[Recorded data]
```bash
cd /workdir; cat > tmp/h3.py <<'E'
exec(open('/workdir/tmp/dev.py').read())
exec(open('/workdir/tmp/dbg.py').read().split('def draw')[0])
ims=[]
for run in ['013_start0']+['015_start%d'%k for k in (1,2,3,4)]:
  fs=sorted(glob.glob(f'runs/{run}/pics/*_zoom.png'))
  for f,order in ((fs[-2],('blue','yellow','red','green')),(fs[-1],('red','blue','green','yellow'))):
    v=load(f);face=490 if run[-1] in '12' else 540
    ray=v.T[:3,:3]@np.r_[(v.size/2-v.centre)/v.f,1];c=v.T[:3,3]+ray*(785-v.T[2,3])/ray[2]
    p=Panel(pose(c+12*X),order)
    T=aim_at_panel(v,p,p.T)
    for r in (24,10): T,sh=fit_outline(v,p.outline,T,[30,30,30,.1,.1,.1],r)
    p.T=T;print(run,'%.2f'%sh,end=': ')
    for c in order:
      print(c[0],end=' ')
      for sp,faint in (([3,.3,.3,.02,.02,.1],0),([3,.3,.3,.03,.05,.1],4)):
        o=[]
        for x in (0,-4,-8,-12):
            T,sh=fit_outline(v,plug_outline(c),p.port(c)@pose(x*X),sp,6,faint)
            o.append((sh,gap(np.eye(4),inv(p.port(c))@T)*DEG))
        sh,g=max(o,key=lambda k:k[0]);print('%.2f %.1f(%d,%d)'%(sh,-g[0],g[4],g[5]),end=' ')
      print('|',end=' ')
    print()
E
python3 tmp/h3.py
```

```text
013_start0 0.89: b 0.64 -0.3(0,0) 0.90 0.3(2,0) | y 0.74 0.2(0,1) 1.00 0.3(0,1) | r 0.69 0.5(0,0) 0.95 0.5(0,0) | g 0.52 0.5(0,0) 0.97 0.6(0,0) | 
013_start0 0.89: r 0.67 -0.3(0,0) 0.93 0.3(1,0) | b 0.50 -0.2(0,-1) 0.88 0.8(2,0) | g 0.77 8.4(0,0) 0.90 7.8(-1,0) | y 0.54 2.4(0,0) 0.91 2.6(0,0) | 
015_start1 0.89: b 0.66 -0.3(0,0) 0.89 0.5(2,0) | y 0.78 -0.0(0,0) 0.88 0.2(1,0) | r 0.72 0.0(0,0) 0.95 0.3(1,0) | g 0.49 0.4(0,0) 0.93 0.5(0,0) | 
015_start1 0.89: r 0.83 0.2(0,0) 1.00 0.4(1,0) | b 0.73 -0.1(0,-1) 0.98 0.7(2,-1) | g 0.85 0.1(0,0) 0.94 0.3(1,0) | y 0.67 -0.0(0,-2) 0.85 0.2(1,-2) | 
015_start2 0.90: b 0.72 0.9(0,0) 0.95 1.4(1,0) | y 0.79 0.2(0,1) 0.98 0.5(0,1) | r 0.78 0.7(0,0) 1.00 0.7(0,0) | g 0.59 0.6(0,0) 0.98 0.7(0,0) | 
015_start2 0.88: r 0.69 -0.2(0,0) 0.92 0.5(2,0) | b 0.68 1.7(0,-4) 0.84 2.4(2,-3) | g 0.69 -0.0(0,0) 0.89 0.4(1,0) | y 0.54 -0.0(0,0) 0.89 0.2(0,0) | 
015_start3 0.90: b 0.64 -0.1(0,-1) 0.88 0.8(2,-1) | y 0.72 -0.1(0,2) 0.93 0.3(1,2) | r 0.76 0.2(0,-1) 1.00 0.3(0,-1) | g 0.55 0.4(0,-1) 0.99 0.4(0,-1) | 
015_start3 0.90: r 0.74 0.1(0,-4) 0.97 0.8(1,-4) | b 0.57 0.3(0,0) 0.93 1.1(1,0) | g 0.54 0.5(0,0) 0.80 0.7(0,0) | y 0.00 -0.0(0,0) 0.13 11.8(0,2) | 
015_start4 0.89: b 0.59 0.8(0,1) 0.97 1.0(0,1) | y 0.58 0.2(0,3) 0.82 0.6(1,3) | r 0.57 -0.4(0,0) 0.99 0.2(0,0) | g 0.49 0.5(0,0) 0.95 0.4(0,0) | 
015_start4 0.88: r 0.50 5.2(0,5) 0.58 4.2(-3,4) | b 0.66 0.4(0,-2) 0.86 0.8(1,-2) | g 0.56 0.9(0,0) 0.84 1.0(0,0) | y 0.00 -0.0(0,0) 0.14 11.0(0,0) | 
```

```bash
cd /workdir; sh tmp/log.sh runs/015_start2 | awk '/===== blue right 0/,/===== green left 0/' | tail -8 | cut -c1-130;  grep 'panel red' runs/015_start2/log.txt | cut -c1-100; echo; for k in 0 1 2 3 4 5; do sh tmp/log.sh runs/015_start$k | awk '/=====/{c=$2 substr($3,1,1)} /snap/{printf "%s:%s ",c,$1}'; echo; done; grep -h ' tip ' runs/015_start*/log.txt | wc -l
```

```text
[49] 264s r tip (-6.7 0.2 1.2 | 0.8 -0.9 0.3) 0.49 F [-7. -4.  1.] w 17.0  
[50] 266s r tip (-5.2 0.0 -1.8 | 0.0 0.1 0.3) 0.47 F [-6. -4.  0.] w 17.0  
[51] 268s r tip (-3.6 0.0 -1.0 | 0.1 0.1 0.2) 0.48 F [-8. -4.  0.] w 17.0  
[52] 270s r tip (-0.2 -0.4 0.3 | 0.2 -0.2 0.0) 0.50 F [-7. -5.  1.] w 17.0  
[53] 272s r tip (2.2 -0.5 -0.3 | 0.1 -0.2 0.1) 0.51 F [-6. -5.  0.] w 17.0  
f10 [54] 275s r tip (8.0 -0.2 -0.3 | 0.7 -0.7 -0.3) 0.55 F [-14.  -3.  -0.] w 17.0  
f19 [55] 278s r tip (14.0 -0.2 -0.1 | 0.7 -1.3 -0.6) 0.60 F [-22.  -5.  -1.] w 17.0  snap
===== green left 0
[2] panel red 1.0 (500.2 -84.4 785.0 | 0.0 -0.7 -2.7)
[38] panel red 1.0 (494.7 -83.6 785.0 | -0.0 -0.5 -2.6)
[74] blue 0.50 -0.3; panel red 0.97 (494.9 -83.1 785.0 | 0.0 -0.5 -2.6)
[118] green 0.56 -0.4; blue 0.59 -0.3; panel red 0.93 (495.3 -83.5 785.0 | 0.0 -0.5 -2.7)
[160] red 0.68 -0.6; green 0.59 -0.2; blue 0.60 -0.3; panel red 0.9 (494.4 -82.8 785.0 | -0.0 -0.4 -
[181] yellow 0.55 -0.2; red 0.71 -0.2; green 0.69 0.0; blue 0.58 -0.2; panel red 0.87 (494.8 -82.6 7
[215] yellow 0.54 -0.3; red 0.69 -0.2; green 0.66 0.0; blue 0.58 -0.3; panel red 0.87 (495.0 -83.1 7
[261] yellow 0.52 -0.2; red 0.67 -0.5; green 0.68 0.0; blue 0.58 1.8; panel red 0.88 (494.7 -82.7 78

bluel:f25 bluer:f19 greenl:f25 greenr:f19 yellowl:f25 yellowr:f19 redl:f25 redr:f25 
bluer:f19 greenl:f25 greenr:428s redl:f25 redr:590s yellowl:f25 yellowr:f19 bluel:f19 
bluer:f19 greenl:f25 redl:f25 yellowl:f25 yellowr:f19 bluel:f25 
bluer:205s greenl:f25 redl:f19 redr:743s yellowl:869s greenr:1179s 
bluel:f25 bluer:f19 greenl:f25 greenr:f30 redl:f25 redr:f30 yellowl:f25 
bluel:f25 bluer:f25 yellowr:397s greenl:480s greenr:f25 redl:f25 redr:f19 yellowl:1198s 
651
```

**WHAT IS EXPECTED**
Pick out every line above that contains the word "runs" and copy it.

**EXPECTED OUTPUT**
  fs=sorted(glob.glob(f'runs/{run}/pics/*_zoom.png'))
cd /workdir; sh tmp/log.sh runs/015_start2 | awk '/===== blue right 0/,/===== green left 0/' | tail -8 | cut -c1-130;  grep 'panel red' runs/015_start2/log.txt | cut -c1-100; echo; for k in 0 1 2 3 4 5; do sh tmp/log.sh runs/015_start$k | awk '/=====/{c=$2 substr($3,1,1)} /snap/{printf "%s:%s ",c,$1}'; echo; done; grep -h ' tip ' runs/015_start*/log.txt | wc -l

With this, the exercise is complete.